The ancient nomads were a branch split from the Yuezhi people who were first reported in Chinese histories living in the west of the modern Chinese province of Gansu. An answer to the mystery of their whereabouts is also about the ethnic origin and composition in Central Asian countries.
Wang found the ruins of the Greater Yuezhi's royal palace and tombs and some community sites, one of China's ten most important archaeological finds of 2007, but he was shocked when he first visited Central Asia in 2009.
"You should have come earlier! Why do you Chinese archaeologists come to join us so late?" an Uzbek archaeologists asked him. Archaeologists (and treasure hunters) from all over the world had flocked to Central Asia for archaeological or art purpose since the collapse of the Soviet Union.
Wang knew Chinese archaeologists could never take their proper place on the world stage without overseas experience. So, in 2013, in the arid wilderness on the border of Uzbekistan and Tajikistan, he set up his research base and began working with Uzbek colleagues. They have found a large tomb believed to belong to the royal family of the Kangju Kingdom in southern Uzbekistan.
Amriddin, director of Institution of Archaeology under the Academy of Sciences of Uzbekistan, is optimistic about cooperation with China. Chinese archaeologists know the importance of protecting sites after excavation, and their working methodology should be promoted, he said. But despite substantial international acclaim for his work, Wang has endured plenty of difficulties in his search for final destiny of the Greater Yuezhi.

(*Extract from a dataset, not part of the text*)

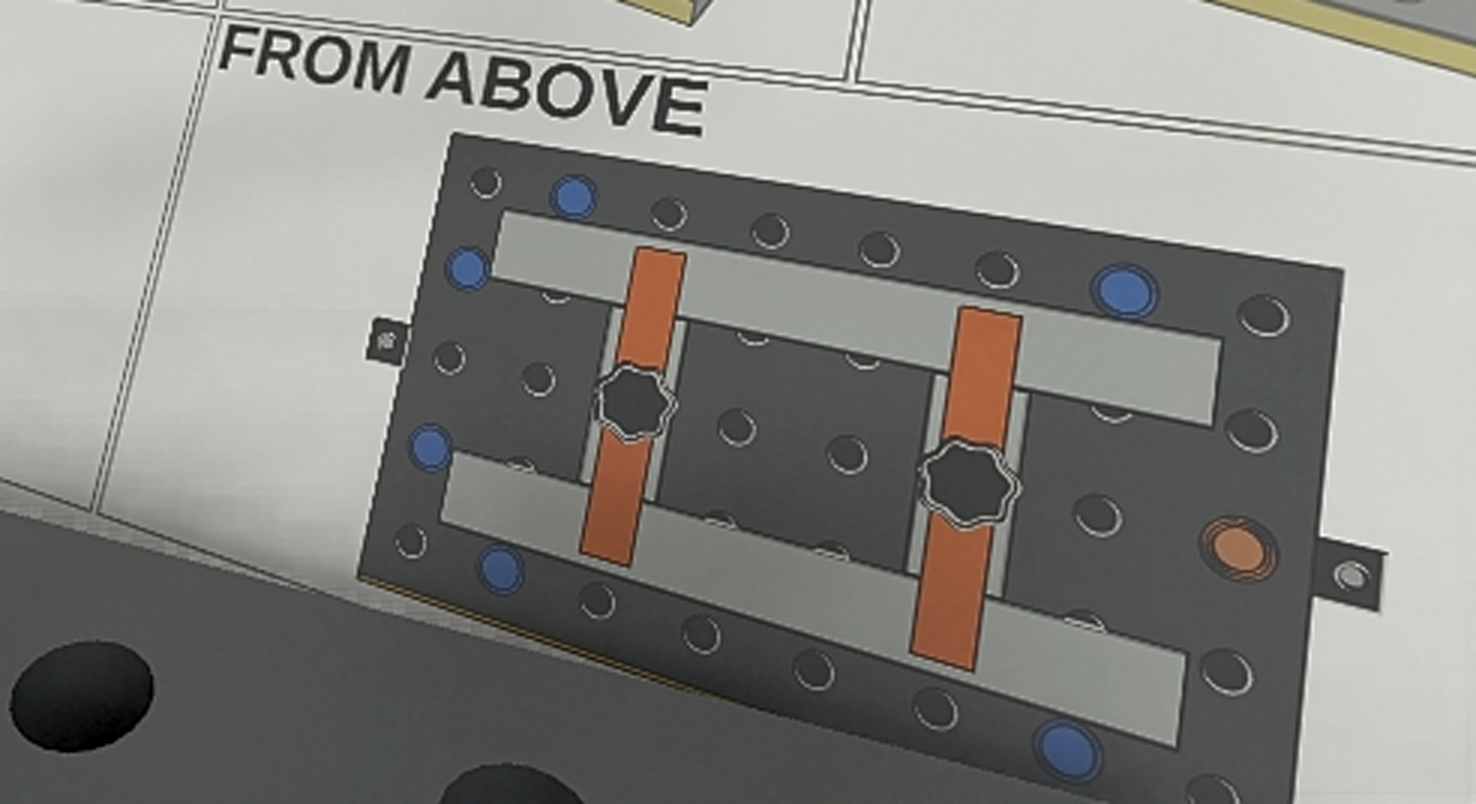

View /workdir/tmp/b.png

He has trekked for hours across harsh terrain to reach inaccessible sites. He broke a rib in a traffic accident but returned to work only days later.
He and his team have been widely praised for their work in the western Tianshan Range and are leading the way in archaeological cooperation along the Silk Road, said Arnayev, a Uzbek professor at Termez State University in Uzbekistan who has often worked alongside Wang.
Silk Road is a great treasure of human civilization. With looming development expected to proceed more quickly than ever, the need to protect the cultural heritage and the many unique, often fragile, environments of the countries along the Belt and Road has never been more urgent.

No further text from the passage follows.